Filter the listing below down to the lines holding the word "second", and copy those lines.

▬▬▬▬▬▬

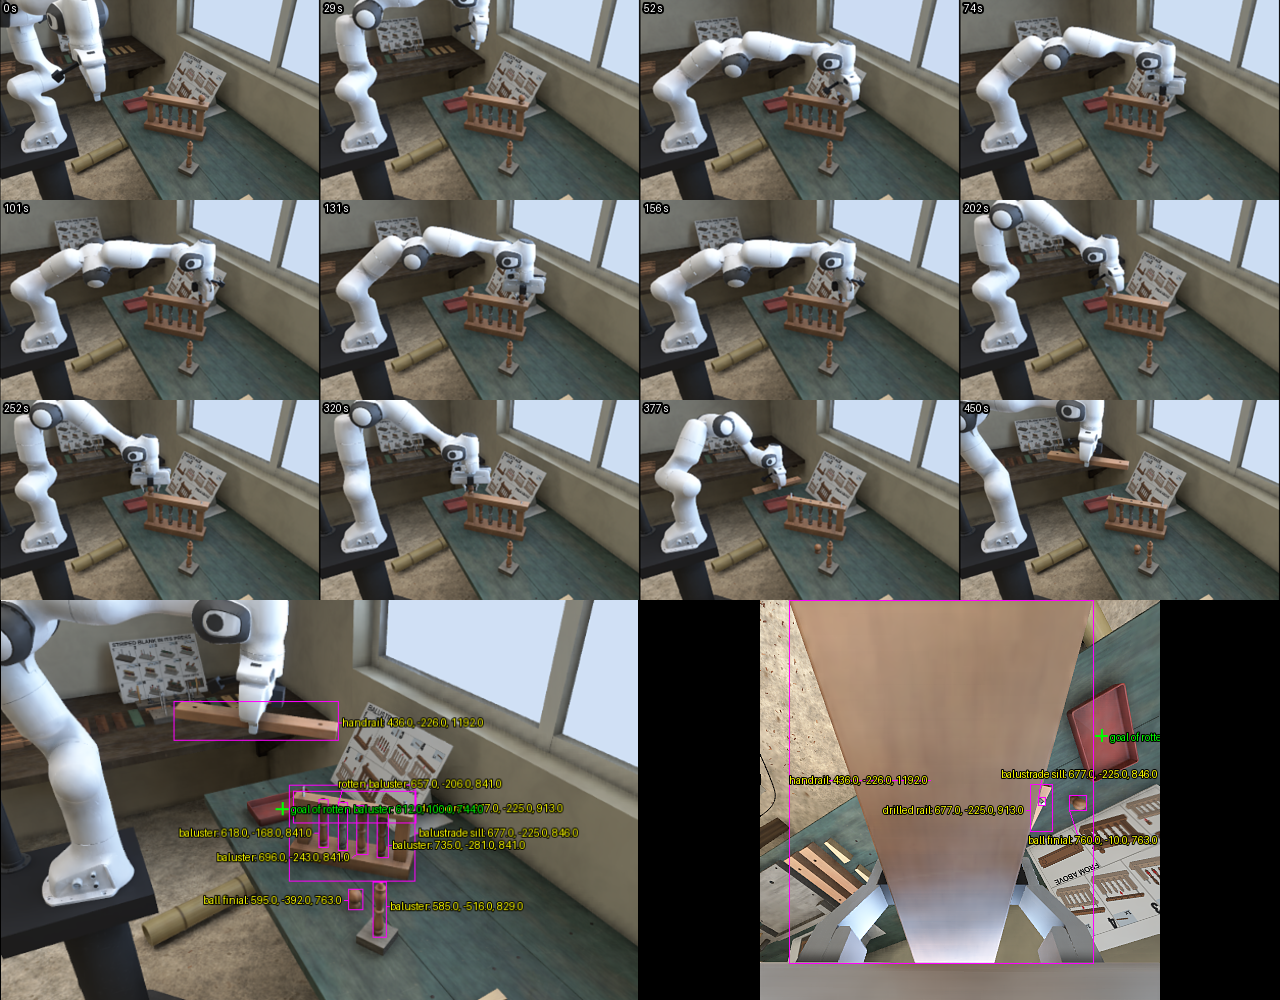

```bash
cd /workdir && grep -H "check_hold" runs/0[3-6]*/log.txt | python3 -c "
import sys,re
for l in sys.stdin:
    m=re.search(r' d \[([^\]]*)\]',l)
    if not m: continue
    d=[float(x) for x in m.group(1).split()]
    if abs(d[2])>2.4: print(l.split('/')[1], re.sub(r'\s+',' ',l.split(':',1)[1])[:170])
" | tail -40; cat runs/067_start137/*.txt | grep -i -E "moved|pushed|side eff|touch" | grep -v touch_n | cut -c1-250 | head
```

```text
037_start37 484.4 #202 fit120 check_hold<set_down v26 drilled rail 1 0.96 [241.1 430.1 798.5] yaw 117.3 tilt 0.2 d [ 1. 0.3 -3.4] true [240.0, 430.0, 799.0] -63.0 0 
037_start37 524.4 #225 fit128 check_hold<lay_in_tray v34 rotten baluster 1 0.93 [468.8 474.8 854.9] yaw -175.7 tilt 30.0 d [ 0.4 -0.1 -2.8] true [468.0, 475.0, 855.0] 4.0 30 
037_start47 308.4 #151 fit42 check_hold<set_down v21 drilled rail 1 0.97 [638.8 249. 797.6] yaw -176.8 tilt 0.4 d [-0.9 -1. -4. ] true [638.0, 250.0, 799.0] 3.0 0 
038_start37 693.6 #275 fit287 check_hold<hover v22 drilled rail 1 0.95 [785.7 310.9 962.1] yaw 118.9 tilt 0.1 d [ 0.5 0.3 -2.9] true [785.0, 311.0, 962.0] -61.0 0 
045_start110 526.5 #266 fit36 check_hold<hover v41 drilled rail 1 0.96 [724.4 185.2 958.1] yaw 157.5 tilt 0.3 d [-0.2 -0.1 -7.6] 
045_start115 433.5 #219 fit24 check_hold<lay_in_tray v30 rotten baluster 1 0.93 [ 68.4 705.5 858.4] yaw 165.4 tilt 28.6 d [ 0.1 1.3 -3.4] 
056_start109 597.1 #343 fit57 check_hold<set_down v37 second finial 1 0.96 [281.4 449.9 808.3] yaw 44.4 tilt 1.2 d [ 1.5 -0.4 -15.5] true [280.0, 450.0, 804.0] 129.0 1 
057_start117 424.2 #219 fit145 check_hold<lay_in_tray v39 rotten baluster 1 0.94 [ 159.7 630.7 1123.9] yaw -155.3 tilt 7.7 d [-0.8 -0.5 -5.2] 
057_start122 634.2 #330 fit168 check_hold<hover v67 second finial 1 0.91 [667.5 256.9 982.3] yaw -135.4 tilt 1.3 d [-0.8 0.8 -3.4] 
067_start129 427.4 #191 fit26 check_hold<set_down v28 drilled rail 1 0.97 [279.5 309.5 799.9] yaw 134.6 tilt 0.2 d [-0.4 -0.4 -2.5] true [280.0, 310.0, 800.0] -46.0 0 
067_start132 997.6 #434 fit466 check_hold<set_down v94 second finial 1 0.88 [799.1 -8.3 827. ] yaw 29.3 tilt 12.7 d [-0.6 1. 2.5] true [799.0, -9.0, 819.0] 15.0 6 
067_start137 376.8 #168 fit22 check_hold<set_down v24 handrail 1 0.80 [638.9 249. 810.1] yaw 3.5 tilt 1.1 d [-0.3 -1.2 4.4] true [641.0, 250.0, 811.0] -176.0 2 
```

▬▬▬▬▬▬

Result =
056_start109 597.1 #343 fit57 check_hold<set_down v37 second finial 1 0.96 [281.4 449.9 808.3] yaw 44.4 tilt 1.2 d [ 1.5 -0.4 -15.5] true [280.0, 450.0, 804.0] 129.0 1 
057_start122 634.2 #330 fit168 check_hold<hover v67 second finial 1 0.91 [667.5 256.9 982.3] yaw -135.4 tilt 1.3 d [-0.8 0.8 -3.4] 
067_start132 997.6 #434 fit466 check_hold<set_down v94 second finial 1 0.88 [799.1 -8.3 827. ] yaw 29.3 tilt 12.7 d [-0.6 1. 2.5] true [799.0, -9.0, 819.0] 15.0 6 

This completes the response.